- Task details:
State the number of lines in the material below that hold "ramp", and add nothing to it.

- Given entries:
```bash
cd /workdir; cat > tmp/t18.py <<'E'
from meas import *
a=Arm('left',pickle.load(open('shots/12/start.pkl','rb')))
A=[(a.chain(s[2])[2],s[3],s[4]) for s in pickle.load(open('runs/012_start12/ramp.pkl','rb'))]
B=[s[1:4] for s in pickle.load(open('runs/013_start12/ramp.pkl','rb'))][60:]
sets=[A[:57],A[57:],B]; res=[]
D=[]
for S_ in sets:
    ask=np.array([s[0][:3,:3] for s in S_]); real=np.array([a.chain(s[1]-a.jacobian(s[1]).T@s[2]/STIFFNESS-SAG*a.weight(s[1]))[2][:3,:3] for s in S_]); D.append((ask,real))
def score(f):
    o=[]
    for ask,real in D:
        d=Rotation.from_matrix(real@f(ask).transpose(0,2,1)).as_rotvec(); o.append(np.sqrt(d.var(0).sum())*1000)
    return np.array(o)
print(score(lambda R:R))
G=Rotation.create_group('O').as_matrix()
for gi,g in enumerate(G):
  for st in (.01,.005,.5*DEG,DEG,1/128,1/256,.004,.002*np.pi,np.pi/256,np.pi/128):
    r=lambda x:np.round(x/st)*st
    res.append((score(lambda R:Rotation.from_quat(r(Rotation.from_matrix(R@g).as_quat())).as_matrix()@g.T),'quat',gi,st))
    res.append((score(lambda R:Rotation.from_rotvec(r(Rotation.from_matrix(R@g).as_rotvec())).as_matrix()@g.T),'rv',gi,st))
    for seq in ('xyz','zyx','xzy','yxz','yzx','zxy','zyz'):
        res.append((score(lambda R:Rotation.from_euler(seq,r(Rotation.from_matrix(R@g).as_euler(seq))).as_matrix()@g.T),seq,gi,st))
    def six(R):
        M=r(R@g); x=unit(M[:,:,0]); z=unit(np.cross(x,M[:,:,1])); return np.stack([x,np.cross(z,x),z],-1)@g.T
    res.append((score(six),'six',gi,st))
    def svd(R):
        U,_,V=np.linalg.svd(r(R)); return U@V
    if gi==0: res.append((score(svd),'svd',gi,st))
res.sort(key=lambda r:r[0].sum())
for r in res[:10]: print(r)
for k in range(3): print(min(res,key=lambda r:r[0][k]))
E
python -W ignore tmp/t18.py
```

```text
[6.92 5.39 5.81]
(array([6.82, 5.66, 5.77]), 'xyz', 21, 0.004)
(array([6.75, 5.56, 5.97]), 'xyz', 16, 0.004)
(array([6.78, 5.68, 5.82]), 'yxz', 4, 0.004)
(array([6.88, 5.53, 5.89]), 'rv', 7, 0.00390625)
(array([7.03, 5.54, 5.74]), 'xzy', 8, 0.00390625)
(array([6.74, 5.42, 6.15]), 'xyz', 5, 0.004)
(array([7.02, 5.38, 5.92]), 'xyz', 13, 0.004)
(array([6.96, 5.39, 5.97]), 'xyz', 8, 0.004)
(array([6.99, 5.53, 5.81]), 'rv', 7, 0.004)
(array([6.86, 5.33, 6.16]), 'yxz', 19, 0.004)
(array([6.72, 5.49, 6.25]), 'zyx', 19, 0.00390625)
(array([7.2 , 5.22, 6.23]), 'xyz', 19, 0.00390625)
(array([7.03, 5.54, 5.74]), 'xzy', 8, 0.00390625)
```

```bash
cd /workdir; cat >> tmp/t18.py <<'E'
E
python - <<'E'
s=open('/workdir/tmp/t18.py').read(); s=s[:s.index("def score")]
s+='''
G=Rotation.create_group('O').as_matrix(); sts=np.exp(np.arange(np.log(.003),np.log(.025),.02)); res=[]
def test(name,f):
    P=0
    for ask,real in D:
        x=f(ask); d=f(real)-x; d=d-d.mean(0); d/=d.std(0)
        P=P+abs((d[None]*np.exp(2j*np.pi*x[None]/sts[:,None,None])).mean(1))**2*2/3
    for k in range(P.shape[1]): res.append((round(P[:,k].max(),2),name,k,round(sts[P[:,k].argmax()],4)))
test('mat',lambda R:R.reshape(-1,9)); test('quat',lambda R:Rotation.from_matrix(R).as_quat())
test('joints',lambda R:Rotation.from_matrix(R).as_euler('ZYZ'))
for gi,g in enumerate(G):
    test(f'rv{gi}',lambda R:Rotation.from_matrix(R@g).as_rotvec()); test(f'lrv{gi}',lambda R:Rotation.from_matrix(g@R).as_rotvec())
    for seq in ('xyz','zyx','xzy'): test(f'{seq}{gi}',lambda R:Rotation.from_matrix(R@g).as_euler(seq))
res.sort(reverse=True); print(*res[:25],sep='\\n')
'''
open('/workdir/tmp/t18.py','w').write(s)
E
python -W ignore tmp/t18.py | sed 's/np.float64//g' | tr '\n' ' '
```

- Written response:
2